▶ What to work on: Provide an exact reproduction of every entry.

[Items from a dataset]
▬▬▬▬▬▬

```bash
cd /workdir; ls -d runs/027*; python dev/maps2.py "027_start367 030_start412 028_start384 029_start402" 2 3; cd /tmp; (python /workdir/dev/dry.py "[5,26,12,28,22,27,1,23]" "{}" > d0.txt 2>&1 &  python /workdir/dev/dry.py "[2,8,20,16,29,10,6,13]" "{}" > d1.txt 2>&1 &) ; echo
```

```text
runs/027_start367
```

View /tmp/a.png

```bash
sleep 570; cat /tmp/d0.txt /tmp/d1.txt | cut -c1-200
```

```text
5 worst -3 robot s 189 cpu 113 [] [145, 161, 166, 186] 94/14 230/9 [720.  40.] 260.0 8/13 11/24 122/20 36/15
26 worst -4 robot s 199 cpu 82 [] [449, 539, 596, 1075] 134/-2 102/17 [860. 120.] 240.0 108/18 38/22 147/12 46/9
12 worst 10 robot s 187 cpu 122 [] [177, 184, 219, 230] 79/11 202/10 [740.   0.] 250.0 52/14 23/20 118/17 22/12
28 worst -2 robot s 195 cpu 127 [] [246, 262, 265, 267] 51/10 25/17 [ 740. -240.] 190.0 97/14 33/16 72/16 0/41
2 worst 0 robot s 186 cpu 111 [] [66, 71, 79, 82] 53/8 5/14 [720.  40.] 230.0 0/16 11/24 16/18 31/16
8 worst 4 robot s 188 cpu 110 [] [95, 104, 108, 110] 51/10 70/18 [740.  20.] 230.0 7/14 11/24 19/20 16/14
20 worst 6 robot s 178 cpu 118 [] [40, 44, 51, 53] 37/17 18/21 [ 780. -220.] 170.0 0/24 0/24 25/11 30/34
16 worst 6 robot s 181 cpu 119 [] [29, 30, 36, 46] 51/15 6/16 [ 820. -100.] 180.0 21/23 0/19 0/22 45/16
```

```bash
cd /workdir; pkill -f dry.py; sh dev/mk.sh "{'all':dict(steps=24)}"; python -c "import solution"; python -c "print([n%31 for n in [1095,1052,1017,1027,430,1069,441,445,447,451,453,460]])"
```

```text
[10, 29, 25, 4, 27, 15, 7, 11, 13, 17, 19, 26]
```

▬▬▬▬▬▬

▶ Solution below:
```bash
cd /workdir; ls -d runs/027*; python dev/maps2.py "027_start367 030_start412 028_start384 029_start402" 2 3; cd /tmp; (python /workdir/dev/dry.py "[5,26,12,28,22,27,1,23]" "{}" > d0.txt 2>&1 &  python /workdir/dev/dry.py "[2,8,20,16,29,10,6,13]" "{}" > d1.txt 2>&1 &) ; echo
```

```text
runs/027_start367
```

View /tmp/a.png

```bash
sleep 570; cat /tmp/d0.txt /tmp/d1.txt | cut -c1-200
```

```text
5 worst -3 robot s 189 cpu 113 [] [145, 161, 166, 186] 94/14 230/9 [720.  40.] 260.0 8/13 11/24 122/20 36/15
26 worst -4 robot s 199 cpu 82 [] [449, 539, 596, 1075] 134/-2 102/17 [860. 120.] 240.0 108/18 38/22 147/12 46/9
12 worst 10 robot s 187 cpu 122 [] [177, 184, 219, 230] 79/11 202/10 [740.   0.] 250.0 52/14 23/20 118/17 22/12
28 worst -2 robot s 195 cpu 127 [] [246, 262, 265, 267] 51/10 25/17 [ 740. -240.] 190.0 97/14 33/16 72/16 0/41
2 worst 0 robot s 186 cpu 111 [] [66, 71, 79, 82] 53/8 5/14 [720.  40.] 230.0 0/16 11/24 16/18 31/16
8 worst 4 robot s 188 cpu 110 [] [95, 104, 108, 110] 51/10 70/18 [740.  20.] 230.0 7/14 11/24 19/20 16/14
20 worst 6 robot s 178 cpu 118 [] [40, 44, 51, 53] 37/17 18/21 [ 780. -220.] 170.0 0/24 0/24 25/11 30/34
16 worst 6 robot s 181 cpu 119 [] [29, 30, 36, 46] 51/15 6/16 [ 820. -100.] 180.0 21/23 0/19 0/22 45/16
```

```bash
cd /workdir; pkill -f dry.py; sh dev/mk.sh "{'all':dict(steps=24)}"; python -c "import solution"; python -c "print([n%31 for n in [1095,1052,1017,1027,430,1069,441,445,447,451,453,460]])"
```

```text
[10, 29, 25, 4, 27, 15, 7, 11, 13, 17, 19, 26]
```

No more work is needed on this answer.